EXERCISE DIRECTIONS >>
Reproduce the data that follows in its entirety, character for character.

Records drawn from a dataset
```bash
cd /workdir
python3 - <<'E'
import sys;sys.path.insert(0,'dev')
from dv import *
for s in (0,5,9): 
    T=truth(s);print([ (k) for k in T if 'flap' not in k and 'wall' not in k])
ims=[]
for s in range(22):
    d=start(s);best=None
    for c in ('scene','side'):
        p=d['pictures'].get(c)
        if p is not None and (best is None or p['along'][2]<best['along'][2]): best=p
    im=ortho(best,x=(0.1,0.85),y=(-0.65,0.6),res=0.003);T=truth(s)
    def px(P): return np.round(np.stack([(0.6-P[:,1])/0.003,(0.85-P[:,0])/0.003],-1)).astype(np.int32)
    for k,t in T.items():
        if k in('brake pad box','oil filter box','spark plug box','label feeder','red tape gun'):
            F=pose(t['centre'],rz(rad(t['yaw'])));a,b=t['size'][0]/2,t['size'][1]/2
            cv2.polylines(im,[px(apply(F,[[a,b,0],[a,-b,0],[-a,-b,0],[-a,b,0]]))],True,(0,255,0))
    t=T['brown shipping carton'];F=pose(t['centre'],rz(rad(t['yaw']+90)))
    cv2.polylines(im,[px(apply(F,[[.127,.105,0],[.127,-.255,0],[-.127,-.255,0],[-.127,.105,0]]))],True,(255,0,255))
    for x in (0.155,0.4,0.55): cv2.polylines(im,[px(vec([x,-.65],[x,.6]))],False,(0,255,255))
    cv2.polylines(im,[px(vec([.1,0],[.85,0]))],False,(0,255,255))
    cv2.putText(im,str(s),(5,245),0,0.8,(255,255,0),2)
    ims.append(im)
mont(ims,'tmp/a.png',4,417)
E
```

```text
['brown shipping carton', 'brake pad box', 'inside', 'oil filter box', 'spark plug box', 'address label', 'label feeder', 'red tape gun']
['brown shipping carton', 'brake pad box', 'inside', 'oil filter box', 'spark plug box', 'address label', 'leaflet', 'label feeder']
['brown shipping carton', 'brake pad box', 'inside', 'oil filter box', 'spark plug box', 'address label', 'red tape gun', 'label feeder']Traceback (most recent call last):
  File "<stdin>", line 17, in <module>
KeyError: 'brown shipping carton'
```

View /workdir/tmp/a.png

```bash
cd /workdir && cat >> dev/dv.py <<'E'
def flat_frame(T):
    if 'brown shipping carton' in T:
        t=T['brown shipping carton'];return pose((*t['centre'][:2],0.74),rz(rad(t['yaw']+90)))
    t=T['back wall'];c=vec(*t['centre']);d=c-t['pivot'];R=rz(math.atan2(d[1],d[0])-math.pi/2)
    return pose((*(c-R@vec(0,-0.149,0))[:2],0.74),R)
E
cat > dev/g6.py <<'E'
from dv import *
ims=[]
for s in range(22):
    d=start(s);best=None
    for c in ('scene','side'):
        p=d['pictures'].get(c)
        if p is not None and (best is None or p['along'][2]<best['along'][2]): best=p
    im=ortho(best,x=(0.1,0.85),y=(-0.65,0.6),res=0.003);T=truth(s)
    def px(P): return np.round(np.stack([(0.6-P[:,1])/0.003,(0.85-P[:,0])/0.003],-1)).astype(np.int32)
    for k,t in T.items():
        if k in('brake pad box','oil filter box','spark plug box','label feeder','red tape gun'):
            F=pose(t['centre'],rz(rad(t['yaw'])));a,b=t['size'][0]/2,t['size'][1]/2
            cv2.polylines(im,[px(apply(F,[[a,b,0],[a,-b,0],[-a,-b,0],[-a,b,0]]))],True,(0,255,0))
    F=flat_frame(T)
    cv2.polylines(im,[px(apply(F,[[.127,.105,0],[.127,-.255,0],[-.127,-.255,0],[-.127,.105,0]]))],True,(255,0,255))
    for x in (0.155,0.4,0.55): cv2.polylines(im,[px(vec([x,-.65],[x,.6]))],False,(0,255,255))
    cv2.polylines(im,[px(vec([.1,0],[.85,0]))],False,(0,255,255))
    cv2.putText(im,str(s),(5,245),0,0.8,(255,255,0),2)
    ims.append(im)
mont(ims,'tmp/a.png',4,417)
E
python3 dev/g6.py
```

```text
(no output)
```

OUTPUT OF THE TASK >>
```bash
cd /workdir
python3 - <<'E'
import sys;sys.path.insert(0,'dev')
from dv import *
for s in (0,5,9): 
    T=truth(s);print([ (k) for k in T if 'flap' not in k and 'wall' not in k])
ims=[]
for s in range(22):
    d=start(s);best=None
    for c in ('scene','side'):
        p=d['pictures'].get(c)
        if p is not None and (best is None or p['along'][2]<best['along'][2]): best=p
    im=ortho(best,x=(0.1,0.85),y=(-0.65,0.6),res=0.003);T=truth(s)
    def px(P): return np.round(np.stack([(0.6-P[:,1])/0.003,(0.85-P[:,0])/0.003],-1)).astype(np.int32)
    for k,t in T.items():
        if k in('brake pad box','oil filter box','spark plug box','label feeder','red tape gun'):
            F=pose(t['centre'],rz(rad(t['yaw'])));a,b=t['size'][0]/2,t['size'][1]/2
            cv2.polylines(im,[px(apply(F,[[a,b,0],[a,-b,0],[-a,-b,0],[-a,b,0]]))],True,(0,255,0))
    t=T['brown shipping carton'];F=pose(t['centre'],rz(rad(t['yaw']+90)))
    cv2.polylines(im,[px(apply(F,[[.127,.105,0],[.127,-.255,0],[-.127,-.255,0],[-.127,.105,0]]))],True,(255,0,255))
    for x in (0.155,0.4,0.55): cv2.polylines(im,[px(vec([x,-.65],[x,.6]))],False,(0,255,255))
    cv2.polylines(im,[px(vec([.1,0],[.85,0]))],False,(0,255,255))
    cv2.putText(im,str(s),(5,245),0,0.8,(255,255,0),2)
    ims.append(im)
mont(ims,'tmp/a.png',4,417)
E
```

```text
['brown shipping carton', 'brake pad box', 'inside', 'oil filter box', 'spark plug box', 'address label', 'label feeder', 'red tape gun']
['brown shipping carton', 'brake pad box', 'inside', 'oil filter box', 'spark plug box', 'address label', 'leaflet', 'label feeder']
['brown shipping carton', 'brake pad box', 'inside', 'oil filter box', 'spark plug box', 'address label', 'red tape gun', 'label feeder']Traceback (most recent call last):
  File "<stdin>", line 17, in <module>
KeyError: 'brown shipping carton'
```

View /workdir/tmp/a.png

```bash
cd /workdir && cat >> dev/dv.py <<'E'
def flat_frame(T):
    if 'brown shipping carton' in T:
        t=T['brown shipping carton'];return pose((*t['centre'][:2],0.74),rz(rad(t['yaw']+90)))
    t=T['back wall'];c=vec(*t['centre']);d=c-t['pivot'];R=rz(math.atan2(d[1],d[0])-math.pi/2)
    return pose((*(c-R@vec(0,-0.149,0))[:2],0.74),R)
E
cat > dev/g6.py <<'E'
from dv import *
ims=[]
for s in range(22):
    d=start(s);best=None
    for c in ('scene','side'):
        p=d['pictures'].get(c)
        if p is not None and (best is None or p['along'][2]<best['along'][2]): best=p
    im=ortho(best,x=(0.1,0.85),y=(-0.65,0.6),res=0.003);T=truth(s)
    def px(P): return np.round(np.stack([(0.6-P[:,1])/0.003,(0.85-P[:,0])/0.003],-1)).astype(np.int32)
    for k,t in T.items():
        if k in('brake pad box','oil filter box','spark plug box','label feeder','red tape gun'):
            F=pose(t['centre'],rz(rad(t['yaw'])));a,b=t['size'][0]/2,t['size'][1]/2
            cv2.polylines(im,[px(apply(F,[[a,b,0],[a,-b,0],[-a,-b,0],[-a,b,0]]))],True,(0,255,0))
    F=flat_frame(T)
    cv2.polylines(im,[px(apply(F,[[.127,.105,0],[.127,-.255,0],[-.127,-.255,0],[-.127,.105,0]]))],True,(255,0,255))
    for x in (0.155,0.4,0.55): cv2.polylines(im,[px(vec([x,-.65],[x,.6]))],False,(0,255,255))
    cv2.polylines(im,[px(vec([.1,0],[.85,0]))],False,(0,255,255))
    cv2.putText(im,str(s),(5,245),0,0.8,(255,255,0),2)
    ims.append(im)
mont(ims,'tmp/a.png',4,417)
E
python3 dev/g6.py
```

```text
(no output)
```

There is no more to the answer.